August 27, 2016
Out There :: Bright Lights, Big Lilies
Roberto Friedman READ TIME: 3 MIN.
Novelist Tama Janowitz was the "it girl" of 1980s American popular fiction. Along with Bret Easton Ellis and Jay McInerney she was tabloid fodder, a "brat-pack lit" sensation, running with Andy Warhol and his crowd, seen at trendy art openings. By now she's published 10 books, but the only one of them Out There ever read was the one that made her name, "Slaves of New York." That novel of decadent urban life was made into a film by no less a blue-chip art-film team than Merchant /Ivory. Soon afterward she began her slow descent into the twilight of semi-obscurity.
This month she's published "Scream - A Memoir of Glamour and Dysfunction" (Dey St.), in which we learn what she got up to after leaving the big-city bright lights of NYC for the slower life of an upstate New York hamlet. It's an odd memoir, to be sure. For one thing, the overriding authorial tone is misanthropy. "Try as I might, for me, other human beings are a blend of pit vipers, chimpanzees, and ants, a virtually indistinguishable mass of killer shit-pickers, sniffing their fingers and raping." Tama, tell us how you really feel.
Members of Janowitz's inner circles, family and friends, aren't spared her gelid eye. "I don't know why Tolstoy said 'All happy families are alike.' First of all, he couldn't have spent much time with any family or he would have found out that there is no such thing as a happy family. I have met happy families, and after a few minutes one of them takes you off to one side to explain the real truth."
But to her credit, Janowitz doesn't let herself off the hook, either. "I was used to other people's anger. There are some people on this planet who irritate others. It wasn't intentional, but I was one of them." The net result is that reading this hilarious but unsettling memoir, you feel you're getting only one side of the story. We can only begin to imagine the effect Tama is having on the people she's describing. To be fair, she seems a real piece of work.
Water Music
Mad Enchantment - Claude Monet and the Painting of the Water Lilies by Ross King (Bloomsbury) is a new book dedicated to the great French artist who, in his 70s, embarked upon an ambitious and artistically radical mission: to render the world of colorful water lilies suspended in his pond in Giverny.
Monet was already a greatly revered figure in France, mostly associated with his paintings of rural landscapes and seascapes ("Rodin , seeing the ocean along the Brittany coast for the first time, exclaimed, 'Oh, how beautiful - it's a Monet!"). But the water lily paintings were something entirely new, not just for their color, scale and sensuality, but because they verged on total abstraction. King observes: "Landscape painting had been turned on its head. There was no firm mooring for the viewer, only a vertiginous gaze into what [critic Louis ] Gillet called 'a mirror without a frame' - a mirror that offered an inverted view of the world and the half-hidden depths beneath. The only solid forms left were the blurry clusters of water lilies with their bright pinpricks of color. No one had ever painted this way before." This book is an insightful look at the long gestation of these seminal works of modern art. Among other impediments to their realization was the advent of WWI. Giverny, with its idyllic gardens and watery tableaux, was not that far from the carnage and destruction of that conflagration's Western front.

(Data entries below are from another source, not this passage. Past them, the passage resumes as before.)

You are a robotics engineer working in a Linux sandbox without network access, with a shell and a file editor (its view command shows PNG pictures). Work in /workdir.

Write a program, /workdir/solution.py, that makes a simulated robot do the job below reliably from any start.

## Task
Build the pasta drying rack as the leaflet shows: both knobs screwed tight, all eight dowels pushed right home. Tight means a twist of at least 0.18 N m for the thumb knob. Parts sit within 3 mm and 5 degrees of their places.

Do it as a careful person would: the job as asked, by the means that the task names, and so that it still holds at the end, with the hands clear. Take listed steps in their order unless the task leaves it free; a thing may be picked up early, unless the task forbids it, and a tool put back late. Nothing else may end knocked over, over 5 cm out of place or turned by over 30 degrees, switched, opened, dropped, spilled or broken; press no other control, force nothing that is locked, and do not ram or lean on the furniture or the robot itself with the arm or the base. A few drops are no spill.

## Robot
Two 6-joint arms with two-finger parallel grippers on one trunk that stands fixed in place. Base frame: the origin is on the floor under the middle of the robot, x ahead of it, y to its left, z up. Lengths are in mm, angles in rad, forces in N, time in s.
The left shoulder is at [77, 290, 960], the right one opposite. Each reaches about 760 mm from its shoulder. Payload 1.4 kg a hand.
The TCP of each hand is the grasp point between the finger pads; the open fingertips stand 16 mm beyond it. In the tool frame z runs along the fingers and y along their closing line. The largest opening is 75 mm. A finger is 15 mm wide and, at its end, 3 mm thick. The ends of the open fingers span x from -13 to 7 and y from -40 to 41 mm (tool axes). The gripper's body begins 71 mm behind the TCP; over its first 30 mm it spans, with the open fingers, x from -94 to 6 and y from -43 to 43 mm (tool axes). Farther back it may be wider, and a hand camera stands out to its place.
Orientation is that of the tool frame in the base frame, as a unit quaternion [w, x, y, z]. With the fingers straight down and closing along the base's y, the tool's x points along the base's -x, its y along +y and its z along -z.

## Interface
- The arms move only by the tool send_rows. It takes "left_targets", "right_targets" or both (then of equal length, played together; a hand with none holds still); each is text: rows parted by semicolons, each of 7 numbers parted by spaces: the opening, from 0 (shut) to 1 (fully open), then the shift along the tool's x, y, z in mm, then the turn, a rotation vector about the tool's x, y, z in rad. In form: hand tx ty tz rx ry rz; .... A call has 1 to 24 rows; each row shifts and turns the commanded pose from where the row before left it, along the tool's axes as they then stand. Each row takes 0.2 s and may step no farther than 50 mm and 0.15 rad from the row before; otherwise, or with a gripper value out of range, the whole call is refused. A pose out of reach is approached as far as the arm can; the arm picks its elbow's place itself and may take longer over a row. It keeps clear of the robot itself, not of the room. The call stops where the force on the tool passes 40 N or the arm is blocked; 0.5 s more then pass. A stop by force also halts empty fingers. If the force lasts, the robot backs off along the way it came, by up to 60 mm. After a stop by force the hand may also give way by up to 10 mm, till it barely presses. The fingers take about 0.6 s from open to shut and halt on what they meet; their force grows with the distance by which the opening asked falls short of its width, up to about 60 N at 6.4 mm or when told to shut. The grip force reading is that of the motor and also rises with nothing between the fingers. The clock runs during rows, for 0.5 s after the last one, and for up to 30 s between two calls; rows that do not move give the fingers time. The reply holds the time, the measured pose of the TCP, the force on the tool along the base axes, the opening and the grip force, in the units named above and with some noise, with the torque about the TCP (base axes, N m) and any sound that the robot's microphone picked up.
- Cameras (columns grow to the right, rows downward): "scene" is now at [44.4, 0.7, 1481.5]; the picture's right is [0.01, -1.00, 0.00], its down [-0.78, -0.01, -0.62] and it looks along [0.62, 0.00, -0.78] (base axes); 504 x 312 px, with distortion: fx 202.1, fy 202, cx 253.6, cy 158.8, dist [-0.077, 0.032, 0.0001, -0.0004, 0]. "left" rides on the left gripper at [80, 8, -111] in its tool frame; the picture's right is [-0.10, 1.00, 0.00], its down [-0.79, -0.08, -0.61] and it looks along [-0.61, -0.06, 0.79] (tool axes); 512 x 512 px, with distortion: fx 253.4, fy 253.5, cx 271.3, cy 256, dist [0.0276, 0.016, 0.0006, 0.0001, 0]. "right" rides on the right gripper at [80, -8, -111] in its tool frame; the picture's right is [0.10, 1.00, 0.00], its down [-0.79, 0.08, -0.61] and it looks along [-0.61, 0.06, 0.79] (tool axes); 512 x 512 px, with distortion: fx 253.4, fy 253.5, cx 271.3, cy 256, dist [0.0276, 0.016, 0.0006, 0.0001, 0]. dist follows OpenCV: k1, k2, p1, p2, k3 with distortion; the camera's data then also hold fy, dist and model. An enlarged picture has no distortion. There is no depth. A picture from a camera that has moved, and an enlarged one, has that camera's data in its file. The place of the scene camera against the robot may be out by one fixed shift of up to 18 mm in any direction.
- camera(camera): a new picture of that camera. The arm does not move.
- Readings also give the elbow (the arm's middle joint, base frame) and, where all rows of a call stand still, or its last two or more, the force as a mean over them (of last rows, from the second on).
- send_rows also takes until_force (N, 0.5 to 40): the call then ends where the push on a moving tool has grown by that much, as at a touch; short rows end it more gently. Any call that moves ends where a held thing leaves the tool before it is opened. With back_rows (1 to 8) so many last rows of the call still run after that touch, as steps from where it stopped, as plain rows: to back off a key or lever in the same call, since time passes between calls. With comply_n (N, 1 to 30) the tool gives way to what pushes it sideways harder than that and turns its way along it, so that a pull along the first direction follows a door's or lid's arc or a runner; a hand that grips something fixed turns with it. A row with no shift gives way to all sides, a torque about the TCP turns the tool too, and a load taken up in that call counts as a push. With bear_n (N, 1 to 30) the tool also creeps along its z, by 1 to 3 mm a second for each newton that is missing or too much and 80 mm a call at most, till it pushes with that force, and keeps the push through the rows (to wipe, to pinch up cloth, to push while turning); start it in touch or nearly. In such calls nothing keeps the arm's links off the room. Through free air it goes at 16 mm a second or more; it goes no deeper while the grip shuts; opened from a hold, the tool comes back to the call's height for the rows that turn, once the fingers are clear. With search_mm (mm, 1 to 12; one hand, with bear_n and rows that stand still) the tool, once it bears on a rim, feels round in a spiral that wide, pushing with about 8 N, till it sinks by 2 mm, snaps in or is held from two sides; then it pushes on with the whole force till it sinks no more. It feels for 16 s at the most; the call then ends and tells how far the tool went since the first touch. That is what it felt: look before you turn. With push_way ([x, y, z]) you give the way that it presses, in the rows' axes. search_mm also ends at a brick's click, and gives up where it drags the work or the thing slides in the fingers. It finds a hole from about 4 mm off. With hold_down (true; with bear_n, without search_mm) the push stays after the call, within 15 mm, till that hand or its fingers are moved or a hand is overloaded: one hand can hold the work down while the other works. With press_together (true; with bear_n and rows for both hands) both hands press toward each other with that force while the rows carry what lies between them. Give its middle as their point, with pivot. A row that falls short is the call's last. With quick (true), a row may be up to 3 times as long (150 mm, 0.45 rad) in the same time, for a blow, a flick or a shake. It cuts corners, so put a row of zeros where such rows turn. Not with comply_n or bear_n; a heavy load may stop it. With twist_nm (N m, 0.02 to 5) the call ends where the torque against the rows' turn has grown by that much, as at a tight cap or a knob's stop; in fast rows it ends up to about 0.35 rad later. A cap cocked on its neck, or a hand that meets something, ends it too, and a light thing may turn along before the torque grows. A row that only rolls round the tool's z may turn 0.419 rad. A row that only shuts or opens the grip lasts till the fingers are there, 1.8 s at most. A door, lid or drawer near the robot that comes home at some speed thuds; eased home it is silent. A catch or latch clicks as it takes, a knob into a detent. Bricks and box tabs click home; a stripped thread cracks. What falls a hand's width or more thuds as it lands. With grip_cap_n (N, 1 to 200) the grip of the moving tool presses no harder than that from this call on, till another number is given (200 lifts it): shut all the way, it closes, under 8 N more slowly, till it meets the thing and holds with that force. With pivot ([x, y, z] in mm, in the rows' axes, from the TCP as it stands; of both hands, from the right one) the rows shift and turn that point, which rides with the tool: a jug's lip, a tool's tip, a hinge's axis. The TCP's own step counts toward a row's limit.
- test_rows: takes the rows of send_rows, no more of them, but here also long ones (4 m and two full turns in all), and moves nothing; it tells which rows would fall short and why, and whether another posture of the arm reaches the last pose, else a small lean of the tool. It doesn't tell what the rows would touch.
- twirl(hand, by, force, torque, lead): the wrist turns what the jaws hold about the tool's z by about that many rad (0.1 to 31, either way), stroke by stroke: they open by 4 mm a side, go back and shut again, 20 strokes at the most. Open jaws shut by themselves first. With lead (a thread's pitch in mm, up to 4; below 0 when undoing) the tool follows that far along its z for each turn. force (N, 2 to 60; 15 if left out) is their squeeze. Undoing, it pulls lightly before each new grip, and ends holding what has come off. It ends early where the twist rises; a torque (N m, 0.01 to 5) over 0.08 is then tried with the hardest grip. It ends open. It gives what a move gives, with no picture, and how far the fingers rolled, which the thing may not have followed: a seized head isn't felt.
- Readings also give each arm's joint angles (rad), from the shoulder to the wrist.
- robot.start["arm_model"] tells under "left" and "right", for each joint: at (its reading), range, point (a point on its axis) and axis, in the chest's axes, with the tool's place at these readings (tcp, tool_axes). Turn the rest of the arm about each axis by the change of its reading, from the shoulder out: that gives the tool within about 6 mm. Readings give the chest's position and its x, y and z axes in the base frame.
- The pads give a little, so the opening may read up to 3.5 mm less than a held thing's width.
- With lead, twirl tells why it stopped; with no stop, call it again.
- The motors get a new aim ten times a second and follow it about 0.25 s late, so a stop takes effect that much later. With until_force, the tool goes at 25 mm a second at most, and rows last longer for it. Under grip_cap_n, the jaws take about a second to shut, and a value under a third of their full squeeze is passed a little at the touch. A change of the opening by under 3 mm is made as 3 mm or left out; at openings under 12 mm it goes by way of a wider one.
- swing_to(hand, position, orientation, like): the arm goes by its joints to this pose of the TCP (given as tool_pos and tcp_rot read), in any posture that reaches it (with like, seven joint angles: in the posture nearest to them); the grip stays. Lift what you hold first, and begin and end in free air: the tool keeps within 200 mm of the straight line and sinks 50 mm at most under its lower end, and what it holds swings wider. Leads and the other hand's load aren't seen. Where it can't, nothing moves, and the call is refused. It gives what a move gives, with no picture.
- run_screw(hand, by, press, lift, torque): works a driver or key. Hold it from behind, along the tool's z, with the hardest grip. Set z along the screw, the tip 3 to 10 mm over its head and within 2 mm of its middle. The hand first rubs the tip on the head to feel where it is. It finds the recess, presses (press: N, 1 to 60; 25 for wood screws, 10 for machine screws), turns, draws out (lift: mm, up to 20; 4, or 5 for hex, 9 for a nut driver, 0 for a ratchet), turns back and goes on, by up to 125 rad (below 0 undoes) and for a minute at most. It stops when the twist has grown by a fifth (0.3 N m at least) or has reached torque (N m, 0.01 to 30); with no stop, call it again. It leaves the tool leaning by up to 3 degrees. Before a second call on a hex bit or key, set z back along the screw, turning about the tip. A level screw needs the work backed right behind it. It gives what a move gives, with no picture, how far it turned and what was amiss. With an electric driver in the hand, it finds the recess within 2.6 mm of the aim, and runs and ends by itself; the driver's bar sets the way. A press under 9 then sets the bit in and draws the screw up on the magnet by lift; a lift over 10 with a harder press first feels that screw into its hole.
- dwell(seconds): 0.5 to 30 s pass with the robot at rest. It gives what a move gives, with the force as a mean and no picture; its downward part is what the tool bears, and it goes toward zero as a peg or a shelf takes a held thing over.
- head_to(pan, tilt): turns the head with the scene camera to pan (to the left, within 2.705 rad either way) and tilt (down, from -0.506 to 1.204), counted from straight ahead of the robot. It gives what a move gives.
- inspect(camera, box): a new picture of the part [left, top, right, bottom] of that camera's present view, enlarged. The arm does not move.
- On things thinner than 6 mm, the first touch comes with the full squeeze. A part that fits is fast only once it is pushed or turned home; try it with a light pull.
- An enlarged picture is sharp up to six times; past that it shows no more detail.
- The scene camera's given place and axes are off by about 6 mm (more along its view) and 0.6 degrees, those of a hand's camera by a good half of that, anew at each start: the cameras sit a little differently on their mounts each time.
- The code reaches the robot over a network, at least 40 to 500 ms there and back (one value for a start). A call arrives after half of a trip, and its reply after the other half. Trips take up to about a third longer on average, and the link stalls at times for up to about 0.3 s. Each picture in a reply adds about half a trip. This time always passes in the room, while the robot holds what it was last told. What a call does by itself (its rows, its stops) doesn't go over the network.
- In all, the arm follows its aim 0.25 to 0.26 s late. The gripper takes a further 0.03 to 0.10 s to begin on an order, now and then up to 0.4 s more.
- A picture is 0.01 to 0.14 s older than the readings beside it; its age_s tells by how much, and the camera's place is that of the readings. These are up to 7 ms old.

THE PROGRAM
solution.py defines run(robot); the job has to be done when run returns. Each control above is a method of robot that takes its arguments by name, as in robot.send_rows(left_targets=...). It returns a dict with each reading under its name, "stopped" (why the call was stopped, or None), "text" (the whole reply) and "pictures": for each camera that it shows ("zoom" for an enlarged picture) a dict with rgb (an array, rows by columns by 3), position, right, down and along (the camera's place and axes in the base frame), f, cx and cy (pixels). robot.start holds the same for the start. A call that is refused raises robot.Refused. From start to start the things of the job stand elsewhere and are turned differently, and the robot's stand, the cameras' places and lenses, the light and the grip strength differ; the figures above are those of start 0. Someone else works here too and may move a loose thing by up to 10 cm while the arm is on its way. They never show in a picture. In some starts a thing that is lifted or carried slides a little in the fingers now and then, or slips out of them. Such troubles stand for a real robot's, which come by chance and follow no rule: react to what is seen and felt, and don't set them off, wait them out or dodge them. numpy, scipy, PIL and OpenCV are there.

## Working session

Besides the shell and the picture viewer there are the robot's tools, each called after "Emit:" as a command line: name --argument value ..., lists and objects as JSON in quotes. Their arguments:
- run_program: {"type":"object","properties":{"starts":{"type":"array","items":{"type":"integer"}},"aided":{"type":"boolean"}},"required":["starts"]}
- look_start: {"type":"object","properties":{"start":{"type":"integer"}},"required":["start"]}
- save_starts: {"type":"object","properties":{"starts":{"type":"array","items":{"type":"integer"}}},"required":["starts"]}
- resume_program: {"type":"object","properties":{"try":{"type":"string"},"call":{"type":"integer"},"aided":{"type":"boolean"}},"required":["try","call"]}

Reports of Monet's failing health were greatly exaggerated. One critic wrote that the artist suffered from fatigue and neurasthenia. "Neurasthenia was a malady more usually associated with women, Jews, male weaklings, homosexuals, and the morally debauched." Sounds like our kind of party, where can we sign up?
There are pages of color plates, important in an art book, and an appendix indicating where you can see a water lily painting in museums around the world, including at the Metropolitan Museum of Art and MoMA. The Fine Arts Museums of San Francisco have one in their collection, a Nympheas from 1914-17. Reading Mad Enchantment made us want to see these canvases in their flowery flesh.